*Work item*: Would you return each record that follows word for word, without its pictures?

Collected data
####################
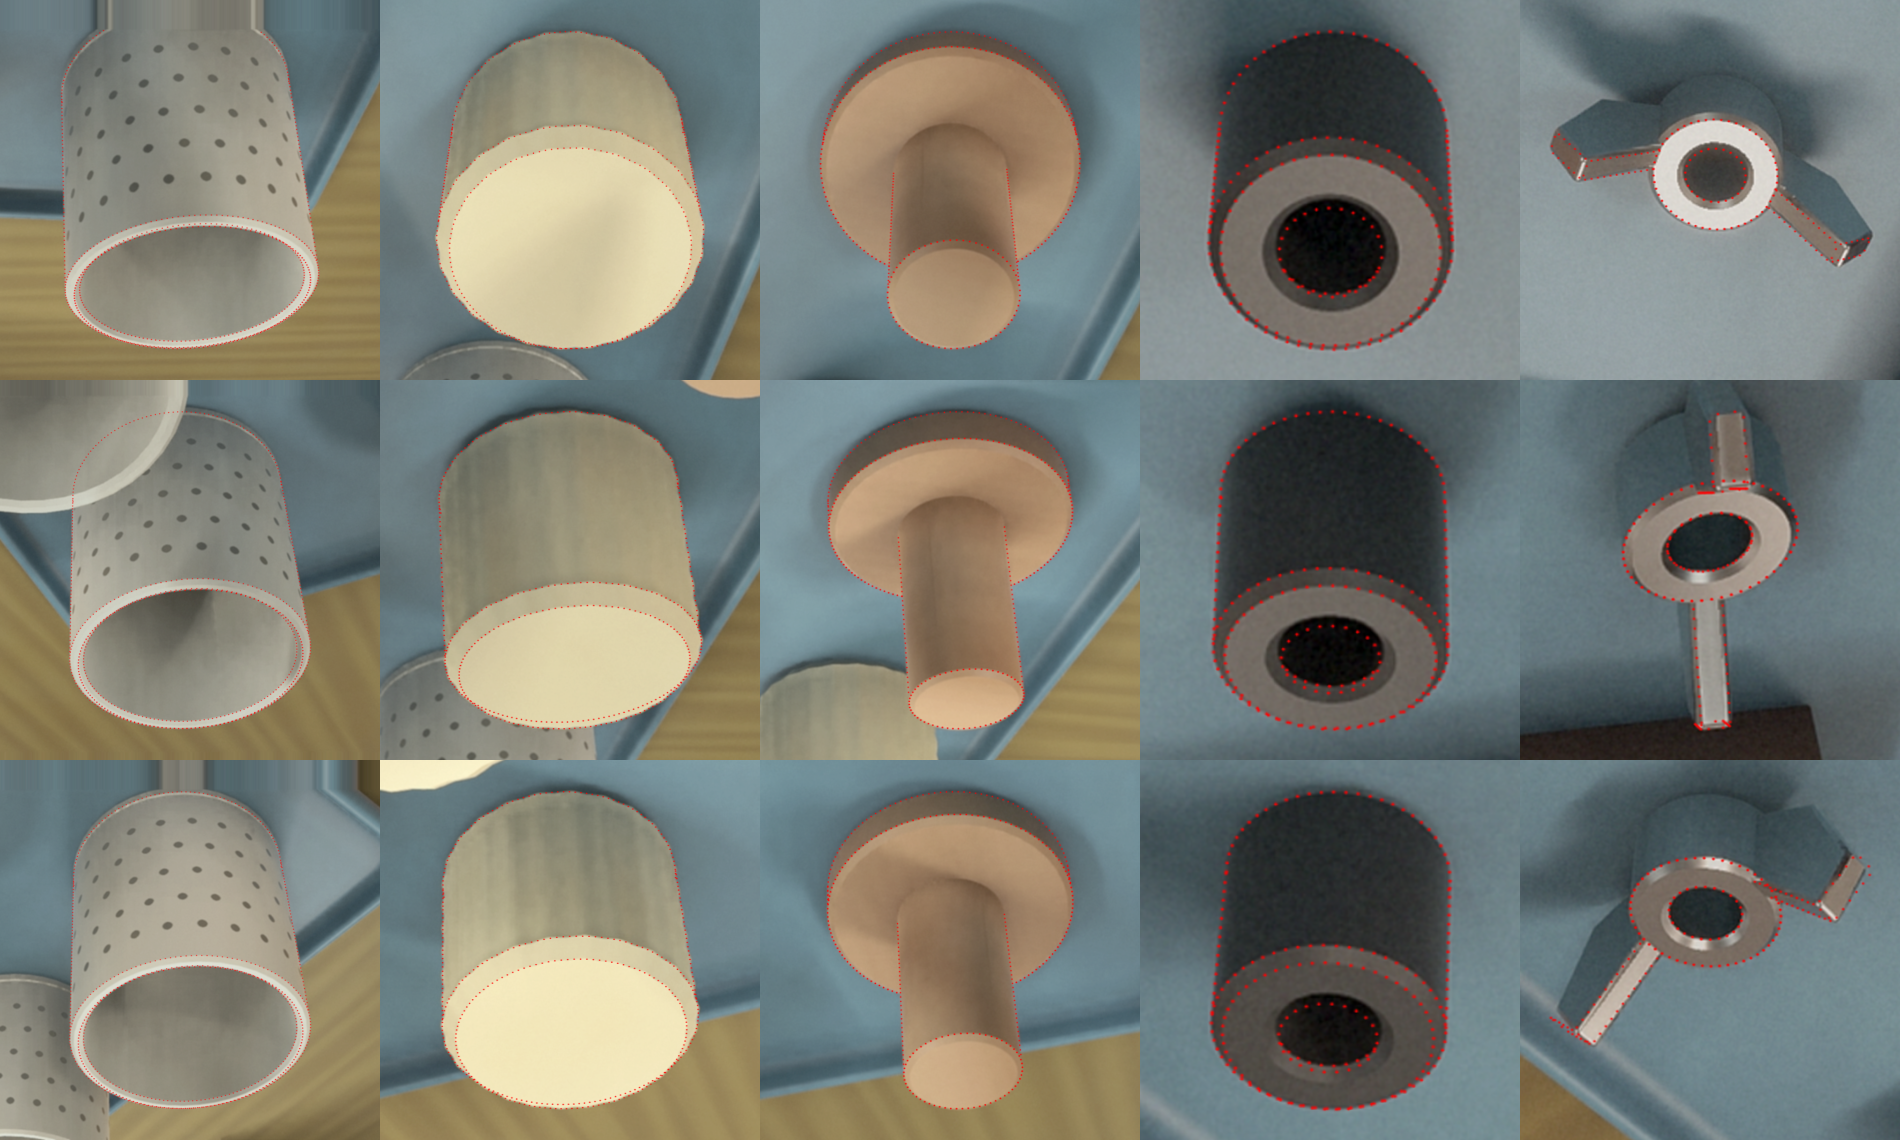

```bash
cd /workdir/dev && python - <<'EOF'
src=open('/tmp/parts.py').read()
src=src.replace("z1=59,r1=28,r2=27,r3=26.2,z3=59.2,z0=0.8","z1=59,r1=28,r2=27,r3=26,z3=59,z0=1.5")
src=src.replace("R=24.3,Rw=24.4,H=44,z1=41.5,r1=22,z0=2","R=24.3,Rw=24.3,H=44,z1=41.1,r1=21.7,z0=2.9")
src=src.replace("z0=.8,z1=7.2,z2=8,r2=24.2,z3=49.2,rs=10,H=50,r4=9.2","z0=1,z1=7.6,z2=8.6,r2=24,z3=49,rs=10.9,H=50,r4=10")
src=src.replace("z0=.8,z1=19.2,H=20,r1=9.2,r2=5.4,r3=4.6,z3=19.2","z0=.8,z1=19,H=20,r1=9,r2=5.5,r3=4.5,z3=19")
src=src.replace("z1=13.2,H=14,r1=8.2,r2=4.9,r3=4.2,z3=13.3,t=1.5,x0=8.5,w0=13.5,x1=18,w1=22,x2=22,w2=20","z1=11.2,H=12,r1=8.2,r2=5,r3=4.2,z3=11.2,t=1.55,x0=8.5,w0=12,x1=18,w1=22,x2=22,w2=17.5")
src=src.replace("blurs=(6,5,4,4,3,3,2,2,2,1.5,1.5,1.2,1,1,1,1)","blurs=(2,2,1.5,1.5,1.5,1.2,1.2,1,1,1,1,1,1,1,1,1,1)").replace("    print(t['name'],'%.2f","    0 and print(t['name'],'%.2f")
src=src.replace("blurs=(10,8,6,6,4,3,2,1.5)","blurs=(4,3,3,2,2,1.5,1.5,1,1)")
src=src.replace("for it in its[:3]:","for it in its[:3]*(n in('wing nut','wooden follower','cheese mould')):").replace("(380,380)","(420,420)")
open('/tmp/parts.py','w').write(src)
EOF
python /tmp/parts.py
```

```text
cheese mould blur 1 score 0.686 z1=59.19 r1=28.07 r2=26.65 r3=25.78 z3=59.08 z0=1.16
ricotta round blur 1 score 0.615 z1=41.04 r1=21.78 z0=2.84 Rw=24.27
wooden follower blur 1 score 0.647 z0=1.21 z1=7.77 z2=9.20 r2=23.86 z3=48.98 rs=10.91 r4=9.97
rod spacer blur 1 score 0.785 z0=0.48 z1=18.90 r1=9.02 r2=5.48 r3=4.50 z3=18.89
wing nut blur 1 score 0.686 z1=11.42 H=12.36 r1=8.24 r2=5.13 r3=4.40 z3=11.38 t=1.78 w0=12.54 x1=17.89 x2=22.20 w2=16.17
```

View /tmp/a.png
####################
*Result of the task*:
```bash
cd /workdir/dev && python - <<'EOF'
src=open('/tmp/parts.py').read()
src=src.replace("z1=59,r1=28,r2=27,r3=26.2,z3=59.2,z0=0.8","z1=59,r1=28,r2=27,r3=26,z3=59,z0=1.5")
src=src.replace("R=24.3,Rw=24.4,H=44,z1=41.5,r1=22,z0=2","R=24.3,Rw=24.3,H=44,z1=41.1,r1=21.7,z0=2.9")
src=src.replace("z0=.8,z1=7.2,z2=8,r2=24.2,z3=49.2,rs=10,H=50,r4=9.2","z0=1,z1=7.6,z2=8.6,r2=24,z3=49,rs=10.9,H=50,r4=10")
src=src.replace("z0=.8,z1=19.2,H=20,r1=9.2,r2=5.4,r3=4.6,z3=19.2","z0=.8,z1=19,H=20,r1=9,r2=5.5,r3=4.5,z3=19")
src=src.replace("z1=13.2,H=14,r1=8.2,r2=4.9,r3=4.2,z3=13.3,t=1.5,x0=8.5,w0=13.5,x1=18,w1=22,x2=22,w2=20","z1=11.2,H=12,r1=8.2,r2=5,r3=4.2,z3=11.2,t=1.55,x0=8.5,w0=12,x1=18,w1=22,x2=22,w2=17.5")
src=src.replace("blurs=(6,5,4,4,3,3,2,2,2,1.5,1.5,1.2,1,1,1,1)","blurs=(2,2,1.5,1.5,1.5,1.2,1.2,1,1,1,1,1,1,1,1,1,1)").replace("    print(t['name'],'%.2f","    0 and print(t['name'],'%.2f")
src=src.replace("blurs=(10,8,6,6,4,3,2,1.5)","blurs=(4,3,3,2,2,1.5,1.5,1,1)")
src=src.replace("for it in its[:3]:","for it in its[:3]*(n in('wing nut','wooden follower','cheese mould')):").replace("(380,380)","(420,420)")
open('/tmp/parts.py','w').write(src)
EOF
python /tmp/parts.py
```

```text
cheese mould blur 1 score 0.686 z1=59.19 r1=28.07 r2=26.65 r3=25.78 z3=59.08 z0=1.16
ricotta round blur 1 score 0.615 z1=41.04 r1=21.78 z0=2.84 Rw=24.27
wooden follower blur 1 score 0.647 z0=1.21 z1=7.77 z2=9.20 r2=23.86 z3=48.98 rs=10.91 r4=9.97
rod spacer blur 1 score 0.785 z0=0.48 z1=18.90 r1=9.02 r2=5.48 r3=4.50 z3=18.89
wing nut blur 1 score 0.686 z1=11.42 H=12.36 r1=8.24 r2=5.13 r3=4.40 z3=11.38 t=1.78 w0=12.54 x1=17.89 x2=22.20 w2=16.17
```

View /tmp/a.png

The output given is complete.